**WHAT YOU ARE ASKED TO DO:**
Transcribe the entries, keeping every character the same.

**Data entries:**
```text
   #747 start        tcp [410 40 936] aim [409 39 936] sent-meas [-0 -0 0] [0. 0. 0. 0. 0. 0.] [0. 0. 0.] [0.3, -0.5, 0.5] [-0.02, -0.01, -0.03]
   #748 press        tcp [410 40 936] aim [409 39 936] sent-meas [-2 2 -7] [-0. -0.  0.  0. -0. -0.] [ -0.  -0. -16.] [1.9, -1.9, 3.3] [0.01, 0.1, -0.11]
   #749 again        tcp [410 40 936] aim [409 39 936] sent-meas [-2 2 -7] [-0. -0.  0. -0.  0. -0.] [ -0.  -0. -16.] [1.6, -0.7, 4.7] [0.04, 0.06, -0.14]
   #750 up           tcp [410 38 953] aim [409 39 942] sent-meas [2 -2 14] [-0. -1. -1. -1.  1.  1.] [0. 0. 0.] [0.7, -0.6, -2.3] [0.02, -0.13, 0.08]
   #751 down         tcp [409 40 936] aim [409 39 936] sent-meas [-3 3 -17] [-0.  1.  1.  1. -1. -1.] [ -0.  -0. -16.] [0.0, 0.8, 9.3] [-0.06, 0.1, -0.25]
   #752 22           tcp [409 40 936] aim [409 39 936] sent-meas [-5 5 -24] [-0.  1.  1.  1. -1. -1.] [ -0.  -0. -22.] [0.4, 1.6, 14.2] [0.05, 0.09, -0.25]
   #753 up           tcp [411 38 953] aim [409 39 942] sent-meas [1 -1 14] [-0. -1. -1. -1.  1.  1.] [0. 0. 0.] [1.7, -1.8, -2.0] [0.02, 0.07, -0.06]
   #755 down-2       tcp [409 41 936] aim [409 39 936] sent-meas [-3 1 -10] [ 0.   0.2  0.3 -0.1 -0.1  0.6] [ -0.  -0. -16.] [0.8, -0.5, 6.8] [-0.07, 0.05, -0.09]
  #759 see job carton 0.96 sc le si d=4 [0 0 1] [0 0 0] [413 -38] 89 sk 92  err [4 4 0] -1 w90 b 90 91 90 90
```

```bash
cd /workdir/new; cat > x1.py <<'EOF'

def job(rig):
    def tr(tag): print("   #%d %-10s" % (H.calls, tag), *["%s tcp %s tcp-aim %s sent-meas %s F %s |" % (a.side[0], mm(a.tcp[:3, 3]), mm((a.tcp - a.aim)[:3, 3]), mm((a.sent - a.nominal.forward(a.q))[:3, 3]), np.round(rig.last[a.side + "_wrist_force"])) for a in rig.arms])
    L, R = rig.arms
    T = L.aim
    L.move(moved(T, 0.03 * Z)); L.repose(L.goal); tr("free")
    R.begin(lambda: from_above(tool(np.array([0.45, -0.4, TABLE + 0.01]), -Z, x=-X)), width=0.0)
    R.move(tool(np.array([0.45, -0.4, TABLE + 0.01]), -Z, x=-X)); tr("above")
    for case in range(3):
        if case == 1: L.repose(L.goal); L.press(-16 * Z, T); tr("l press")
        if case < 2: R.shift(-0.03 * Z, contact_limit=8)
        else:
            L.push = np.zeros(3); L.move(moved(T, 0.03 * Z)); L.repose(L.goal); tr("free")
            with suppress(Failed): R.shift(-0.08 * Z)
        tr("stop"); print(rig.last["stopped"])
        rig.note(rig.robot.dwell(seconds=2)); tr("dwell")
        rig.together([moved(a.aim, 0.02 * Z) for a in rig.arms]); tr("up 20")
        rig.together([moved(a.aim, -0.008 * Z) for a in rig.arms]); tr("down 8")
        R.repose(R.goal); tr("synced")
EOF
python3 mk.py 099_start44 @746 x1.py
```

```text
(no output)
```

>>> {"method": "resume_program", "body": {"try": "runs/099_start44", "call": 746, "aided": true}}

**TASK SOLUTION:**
```text
   #747 start        tcp [410 40 936] aim [409 39 936] sent-meas [-0 -0 0] [0. 0. 0. 0. 0. 0.] [0. 0. 0.] [0.3, -0.5, 0.5] [-0.02, -0.01, -0.03]
   #748 press        tcp [410 40 936] aim [409 39 936] sent-meas [-2 2 -7] [-0. -0.  0.  0. -0. -0.] [ -0.  -0. -16.] [1.9, -1.9, 3.3] [0.01, 0.1, -0.11]
   #749 again        tcp [410 40 936] aim [409 39 936] sent-meas [-2 2 -7] [-0. -0.  0. -0.  0. -0.] [ -0.  -0. -16.] [1.6, -0.7, 4.7] [0.04, 0.06, -0.14]
   #750 up           tcp [410 38 953] aim [409 39 942] sent-meas [2 -2 14] [-0. -1. -1. -1.  1.  1.] [0. 0. 0.] [0.7, -0.6, -2.3] [0.02, -0.13, 0.08]
   #751 down         tcp [409 40 936] aim [409 39 936] sent-meas [-3 3 -17] [-0.  1.  1.  1. -1. -1.] [ -0.  -0. -16.] [0.0, 0.8, 9.3] [-0.06, 0.1, -0.25]
   #752 22           tcp [409 40 936] aim [409 39 936] sent-meas [-5 5 -24] [-0.  1.  1.  1. -1. -1.] [ -0.  -0. -22.] [0.4, 1.6, 14.2] [0.05, 0.09, -0.25]
   #753 up           tcp [411 38 953] aim [409 39 942] sent-meas [1 -1 14] [-0. -1. -1. -1.  1.  1.] [0. 0. 0.] [1.7, -1.8, -2.0] [0.02, 0.07, -0.06]
   #755 down-2       tcp [409 41 936] aim [409 39 936] sent-meas [-3 1 -10] [ 0.   0.2  0.3 -0.1 -0.1  0.6] [ -0.  -0. -16.] [0.8, -0.5, 6.8] [-0.07, 0.05, -0.09]
  #759 see job carton 0.96 sc le si d=4 [0 0 1] [0 0 0] [413 -38] 89 sk 92  err [4 4 0] -1 w90 b 90 91 90 90
```

```bash
cd /workdir/new; cat > x1.py <<'EOF'

def job(rig):
    def tr(tag): print("   #%d %-10s" % (H.calls, tag), *["%s tcp %s tcp-aim %s sent-meas %s F %s |" % (a.side[0], mm(a.tcp[:3, 3]), mm((a.tcp - a.aim)[:3, 3]), mm((a.sent - a.nominal.forward(a.q))[:3, 3]), np.round(rig.last[a.side + "_wrist_force"])) for a in rig.arms])
    L, R = rig.arms
    T = L.aim
    L.move(moved(T, 0.03 * Z)); L.repose(L.goal); tr("free")
    R.begin(lambda: from_above(tool(np.array([0.45, -0.4, TABLE + 0.01]), -Z, x=-X)), width=0.0)
    R.move(tool(np.array([0.45, -0.4, TABLE + 0.01]), -Z, x=-X)); tr("above")
    for case in range(3):
        if case == 1: L.repose(L.goal); L.press(-16 * Z, T); tr("l press")
        if case < 2: R.shift(-0.03 * Z, contact_limit=8)
        else:
            L.push = np.zeros(3); L.move(moved(T, 0.03 * Z)); L.repose(L.goal); tr("free")
            with suppress(Failed): R.shift(-0.08 * Z)
        tr("stop"); print(rig.last["stopped"])
        rig.note(rig.robot.dwell(seconds=2)); tr("dwell")
        rig.together([moved(a.aim, 0.02 * Z) for a in rig.arms]); tr("up 20")
        rig.together([moved(a.aim, -0.008 * Z) for a in rig.arms]); tr("down 8")
        R.repose(R.goal); tr("synced")
EOF
python3 mk.py 099_start44 @746 x1.py
```

```text
(no output)
```

>>> {"method": "resume_program", "body": {"try": "runs/099_start44", "call": 746, "aided": true}}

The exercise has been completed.